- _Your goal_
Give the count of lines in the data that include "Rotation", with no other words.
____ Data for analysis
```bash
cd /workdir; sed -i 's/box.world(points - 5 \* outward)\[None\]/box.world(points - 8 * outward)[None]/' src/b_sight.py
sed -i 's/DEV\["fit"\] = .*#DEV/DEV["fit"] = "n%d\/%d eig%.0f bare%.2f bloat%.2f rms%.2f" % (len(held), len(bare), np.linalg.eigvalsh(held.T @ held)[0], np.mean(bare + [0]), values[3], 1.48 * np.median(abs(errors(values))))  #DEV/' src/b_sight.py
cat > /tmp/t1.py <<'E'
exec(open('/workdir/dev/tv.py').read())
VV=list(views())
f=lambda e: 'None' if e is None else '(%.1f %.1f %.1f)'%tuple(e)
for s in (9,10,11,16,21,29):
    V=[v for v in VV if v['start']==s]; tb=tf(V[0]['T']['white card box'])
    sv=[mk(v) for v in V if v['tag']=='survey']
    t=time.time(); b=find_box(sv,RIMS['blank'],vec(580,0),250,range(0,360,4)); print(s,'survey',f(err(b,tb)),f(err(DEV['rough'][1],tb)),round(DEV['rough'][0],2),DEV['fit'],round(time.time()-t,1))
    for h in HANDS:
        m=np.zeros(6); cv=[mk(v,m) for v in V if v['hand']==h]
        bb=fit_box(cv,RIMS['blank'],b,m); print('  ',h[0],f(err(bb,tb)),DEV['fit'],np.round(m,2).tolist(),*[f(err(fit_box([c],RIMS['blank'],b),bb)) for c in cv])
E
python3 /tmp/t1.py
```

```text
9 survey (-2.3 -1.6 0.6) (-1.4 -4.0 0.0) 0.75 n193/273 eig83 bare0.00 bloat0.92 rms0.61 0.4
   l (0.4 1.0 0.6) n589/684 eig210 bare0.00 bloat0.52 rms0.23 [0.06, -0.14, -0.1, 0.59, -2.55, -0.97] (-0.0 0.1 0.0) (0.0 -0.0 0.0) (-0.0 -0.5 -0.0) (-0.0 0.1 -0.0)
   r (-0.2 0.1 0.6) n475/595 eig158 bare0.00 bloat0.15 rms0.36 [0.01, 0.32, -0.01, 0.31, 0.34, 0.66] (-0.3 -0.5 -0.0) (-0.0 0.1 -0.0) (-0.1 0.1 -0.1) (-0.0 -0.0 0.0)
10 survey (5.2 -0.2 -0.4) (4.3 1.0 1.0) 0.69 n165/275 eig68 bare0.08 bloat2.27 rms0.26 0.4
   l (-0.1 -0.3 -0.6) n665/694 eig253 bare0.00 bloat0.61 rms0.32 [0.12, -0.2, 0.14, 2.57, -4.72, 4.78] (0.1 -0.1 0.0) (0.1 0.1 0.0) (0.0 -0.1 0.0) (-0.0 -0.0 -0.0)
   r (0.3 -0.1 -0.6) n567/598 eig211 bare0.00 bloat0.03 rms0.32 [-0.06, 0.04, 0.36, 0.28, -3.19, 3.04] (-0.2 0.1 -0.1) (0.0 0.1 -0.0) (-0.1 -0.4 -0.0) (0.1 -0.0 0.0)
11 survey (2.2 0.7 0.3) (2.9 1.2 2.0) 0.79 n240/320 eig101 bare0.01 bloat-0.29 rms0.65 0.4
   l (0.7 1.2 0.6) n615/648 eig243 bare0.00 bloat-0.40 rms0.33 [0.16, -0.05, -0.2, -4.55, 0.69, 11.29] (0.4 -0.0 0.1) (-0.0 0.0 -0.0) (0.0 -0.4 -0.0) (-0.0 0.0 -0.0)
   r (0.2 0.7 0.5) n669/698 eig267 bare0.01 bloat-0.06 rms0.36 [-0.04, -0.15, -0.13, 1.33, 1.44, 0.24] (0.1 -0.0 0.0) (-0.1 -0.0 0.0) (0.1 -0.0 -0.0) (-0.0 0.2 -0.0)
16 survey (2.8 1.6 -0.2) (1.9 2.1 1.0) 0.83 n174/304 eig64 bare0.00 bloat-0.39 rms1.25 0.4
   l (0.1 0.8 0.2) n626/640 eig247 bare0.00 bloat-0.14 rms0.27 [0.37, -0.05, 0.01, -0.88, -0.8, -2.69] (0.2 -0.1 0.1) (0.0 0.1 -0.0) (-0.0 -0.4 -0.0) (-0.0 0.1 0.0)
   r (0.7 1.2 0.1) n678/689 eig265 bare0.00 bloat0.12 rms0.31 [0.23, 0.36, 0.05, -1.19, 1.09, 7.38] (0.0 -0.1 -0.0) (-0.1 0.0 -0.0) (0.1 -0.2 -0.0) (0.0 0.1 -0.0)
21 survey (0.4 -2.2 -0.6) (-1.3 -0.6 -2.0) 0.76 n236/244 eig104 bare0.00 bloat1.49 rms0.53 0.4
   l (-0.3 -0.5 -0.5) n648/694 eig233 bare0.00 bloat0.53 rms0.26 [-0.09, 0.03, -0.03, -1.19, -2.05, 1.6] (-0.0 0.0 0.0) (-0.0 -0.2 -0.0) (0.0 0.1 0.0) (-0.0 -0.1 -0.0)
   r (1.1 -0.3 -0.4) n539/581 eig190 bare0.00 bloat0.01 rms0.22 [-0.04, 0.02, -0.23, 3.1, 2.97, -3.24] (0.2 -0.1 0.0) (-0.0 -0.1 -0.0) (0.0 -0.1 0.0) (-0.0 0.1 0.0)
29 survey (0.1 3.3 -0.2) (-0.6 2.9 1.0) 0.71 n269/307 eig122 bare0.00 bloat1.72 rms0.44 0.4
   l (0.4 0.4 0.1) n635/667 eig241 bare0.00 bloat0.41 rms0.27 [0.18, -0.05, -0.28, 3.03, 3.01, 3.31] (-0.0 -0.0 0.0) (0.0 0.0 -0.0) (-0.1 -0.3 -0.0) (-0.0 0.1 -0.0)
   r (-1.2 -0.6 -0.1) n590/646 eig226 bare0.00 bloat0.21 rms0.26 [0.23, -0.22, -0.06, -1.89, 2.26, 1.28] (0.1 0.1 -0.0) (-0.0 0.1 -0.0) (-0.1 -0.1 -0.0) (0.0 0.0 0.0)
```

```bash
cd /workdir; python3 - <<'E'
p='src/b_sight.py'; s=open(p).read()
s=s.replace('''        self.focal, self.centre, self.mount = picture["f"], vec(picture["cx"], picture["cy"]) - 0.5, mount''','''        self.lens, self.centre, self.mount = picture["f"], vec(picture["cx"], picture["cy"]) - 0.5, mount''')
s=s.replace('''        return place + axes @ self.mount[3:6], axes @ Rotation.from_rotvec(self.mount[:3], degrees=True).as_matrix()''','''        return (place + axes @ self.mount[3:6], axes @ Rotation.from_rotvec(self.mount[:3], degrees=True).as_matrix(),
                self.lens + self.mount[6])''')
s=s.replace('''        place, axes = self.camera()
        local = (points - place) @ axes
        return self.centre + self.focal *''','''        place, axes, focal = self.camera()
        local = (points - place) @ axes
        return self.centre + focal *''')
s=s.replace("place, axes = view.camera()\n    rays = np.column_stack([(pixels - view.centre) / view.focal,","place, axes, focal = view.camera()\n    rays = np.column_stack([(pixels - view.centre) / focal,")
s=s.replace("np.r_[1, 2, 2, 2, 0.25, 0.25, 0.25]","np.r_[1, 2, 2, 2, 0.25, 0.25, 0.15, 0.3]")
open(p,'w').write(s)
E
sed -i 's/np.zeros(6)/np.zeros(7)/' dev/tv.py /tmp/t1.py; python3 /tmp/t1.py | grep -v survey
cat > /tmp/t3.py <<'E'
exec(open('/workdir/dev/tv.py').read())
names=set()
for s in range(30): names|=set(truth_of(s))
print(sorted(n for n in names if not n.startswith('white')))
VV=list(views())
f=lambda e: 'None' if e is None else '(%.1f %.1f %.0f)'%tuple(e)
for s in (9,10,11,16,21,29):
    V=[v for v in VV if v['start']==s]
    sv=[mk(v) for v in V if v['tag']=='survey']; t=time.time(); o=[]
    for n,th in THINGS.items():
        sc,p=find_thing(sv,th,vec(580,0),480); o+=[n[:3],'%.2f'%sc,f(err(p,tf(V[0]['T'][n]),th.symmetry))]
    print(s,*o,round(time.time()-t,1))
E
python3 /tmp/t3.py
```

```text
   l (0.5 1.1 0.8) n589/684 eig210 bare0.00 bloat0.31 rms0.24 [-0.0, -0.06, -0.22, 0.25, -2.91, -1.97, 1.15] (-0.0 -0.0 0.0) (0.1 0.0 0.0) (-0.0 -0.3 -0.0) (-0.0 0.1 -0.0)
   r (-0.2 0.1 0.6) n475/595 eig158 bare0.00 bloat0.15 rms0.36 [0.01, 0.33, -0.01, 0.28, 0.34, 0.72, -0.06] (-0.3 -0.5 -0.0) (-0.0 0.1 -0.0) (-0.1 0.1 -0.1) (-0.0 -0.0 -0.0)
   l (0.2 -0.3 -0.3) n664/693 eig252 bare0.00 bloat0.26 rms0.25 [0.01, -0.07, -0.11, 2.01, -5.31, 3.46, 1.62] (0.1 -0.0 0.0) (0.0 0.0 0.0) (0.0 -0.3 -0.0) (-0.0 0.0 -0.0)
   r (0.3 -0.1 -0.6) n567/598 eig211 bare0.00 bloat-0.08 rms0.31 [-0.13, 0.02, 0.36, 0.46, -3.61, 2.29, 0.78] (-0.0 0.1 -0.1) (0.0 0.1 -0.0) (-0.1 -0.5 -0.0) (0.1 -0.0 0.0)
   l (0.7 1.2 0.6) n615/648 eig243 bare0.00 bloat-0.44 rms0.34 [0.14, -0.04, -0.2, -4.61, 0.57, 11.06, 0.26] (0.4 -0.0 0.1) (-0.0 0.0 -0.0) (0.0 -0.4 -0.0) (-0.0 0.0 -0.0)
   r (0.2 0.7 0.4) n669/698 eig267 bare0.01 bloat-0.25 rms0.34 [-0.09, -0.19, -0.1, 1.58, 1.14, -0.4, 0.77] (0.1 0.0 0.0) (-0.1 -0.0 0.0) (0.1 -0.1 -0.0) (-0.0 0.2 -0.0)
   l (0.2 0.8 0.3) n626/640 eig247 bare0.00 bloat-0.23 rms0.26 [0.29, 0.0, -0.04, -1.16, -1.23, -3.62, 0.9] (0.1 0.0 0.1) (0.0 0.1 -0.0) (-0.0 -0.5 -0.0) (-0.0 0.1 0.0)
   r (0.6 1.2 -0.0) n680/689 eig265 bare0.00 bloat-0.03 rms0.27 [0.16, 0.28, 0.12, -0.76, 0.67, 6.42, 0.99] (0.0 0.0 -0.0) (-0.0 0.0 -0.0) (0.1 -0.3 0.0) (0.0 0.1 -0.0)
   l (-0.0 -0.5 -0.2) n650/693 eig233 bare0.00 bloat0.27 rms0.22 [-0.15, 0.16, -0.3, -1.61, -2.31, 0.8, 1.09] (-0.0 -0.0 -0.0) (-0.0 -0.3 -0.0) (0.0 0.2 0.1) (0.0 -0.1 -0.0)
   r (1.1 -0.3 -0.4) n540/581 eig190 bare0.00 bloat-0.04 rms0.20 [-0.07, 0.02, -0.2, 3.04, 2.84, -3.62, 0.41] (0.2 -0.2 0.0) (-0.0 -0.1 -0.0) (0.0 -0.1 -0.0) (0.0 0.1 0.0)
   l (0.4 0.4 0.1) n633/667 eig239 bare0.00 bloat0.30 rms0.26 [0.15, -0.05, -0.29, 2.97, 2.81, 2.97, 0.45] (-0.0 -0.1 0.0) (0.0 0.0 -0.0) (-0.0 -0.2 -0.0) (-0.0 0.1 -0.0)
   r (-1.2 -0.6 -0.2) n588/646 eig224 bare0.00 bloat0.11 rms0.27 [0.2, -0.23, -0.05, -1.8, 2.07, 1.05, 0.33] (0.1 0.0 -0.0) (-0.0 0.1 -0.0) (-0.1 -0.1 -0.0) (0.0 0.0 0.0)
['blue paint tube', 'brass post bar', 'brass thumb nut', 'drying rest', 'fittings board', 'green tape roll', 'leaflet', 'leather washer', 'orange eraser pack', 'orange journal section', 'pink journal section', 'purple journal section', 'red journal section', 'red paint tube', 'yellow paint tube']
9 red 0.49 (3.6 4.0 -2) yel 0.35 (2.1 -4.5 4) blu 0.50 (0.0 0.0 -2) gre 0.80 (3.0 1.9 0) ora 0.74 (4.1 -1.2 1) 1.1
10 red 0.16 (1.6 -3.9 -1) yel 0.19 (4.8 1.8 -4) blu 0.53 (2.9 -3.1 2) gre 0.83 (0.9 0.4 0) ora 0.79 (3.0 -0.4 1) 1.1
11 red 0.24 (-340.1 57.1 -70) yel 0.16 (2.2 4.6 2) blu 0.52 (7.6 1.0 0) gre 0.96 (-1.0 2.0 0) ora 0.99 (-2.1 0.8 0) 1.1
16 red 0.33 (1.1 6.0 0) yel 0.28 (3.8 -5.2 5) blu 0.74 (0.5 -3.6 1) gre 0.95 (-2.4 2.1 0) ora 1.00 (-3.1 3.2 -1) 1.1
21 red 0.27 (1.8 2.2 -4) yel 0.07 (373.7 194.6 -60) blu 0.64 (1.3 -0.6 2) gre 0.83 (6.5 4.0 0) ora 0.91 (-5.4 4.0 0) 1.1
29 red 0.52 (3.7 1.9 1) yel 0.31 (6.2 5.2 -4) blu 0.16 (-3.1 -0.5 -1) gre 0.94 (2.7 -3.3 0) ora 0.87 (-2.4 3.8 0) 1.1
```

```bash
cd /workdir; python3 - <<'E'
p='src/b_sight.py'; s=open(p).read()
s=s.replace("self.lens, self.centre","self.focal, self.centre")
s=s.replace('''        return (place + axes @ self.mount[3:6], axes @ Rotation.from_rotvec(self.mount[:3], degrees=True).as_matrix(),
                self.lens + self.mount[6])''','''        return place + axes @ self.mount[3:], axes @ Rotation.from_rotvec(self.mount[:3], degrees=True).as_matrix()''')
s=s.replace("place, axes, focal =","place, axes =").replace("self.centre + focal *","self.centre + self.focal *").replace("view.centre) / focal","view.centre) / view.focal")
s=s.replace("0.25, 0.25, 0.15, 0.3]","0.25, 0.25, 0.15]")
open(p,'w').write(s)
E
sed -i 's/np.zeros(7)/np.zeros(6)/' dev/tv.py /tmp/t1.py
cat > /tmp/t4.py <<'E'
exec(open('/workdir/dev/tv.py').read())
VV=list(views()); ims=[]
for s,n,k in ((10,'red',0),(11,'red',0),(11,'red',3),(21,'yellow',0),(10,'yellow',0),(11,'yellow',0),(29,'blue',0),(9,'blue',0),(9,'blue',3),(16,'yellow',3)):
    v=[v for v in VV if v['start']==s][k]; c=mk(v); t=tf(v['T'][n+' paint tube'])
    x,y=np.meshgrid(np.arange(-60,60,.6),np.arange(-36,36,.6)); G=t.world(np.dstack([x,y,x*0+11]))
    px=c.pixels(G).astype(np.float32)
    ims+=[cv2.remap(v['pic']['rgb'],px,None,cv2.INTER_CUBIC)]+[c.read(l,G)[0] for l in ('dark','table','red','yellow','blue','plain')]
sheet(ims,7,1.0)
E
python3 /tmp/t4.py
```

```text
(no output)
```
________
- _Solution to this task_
3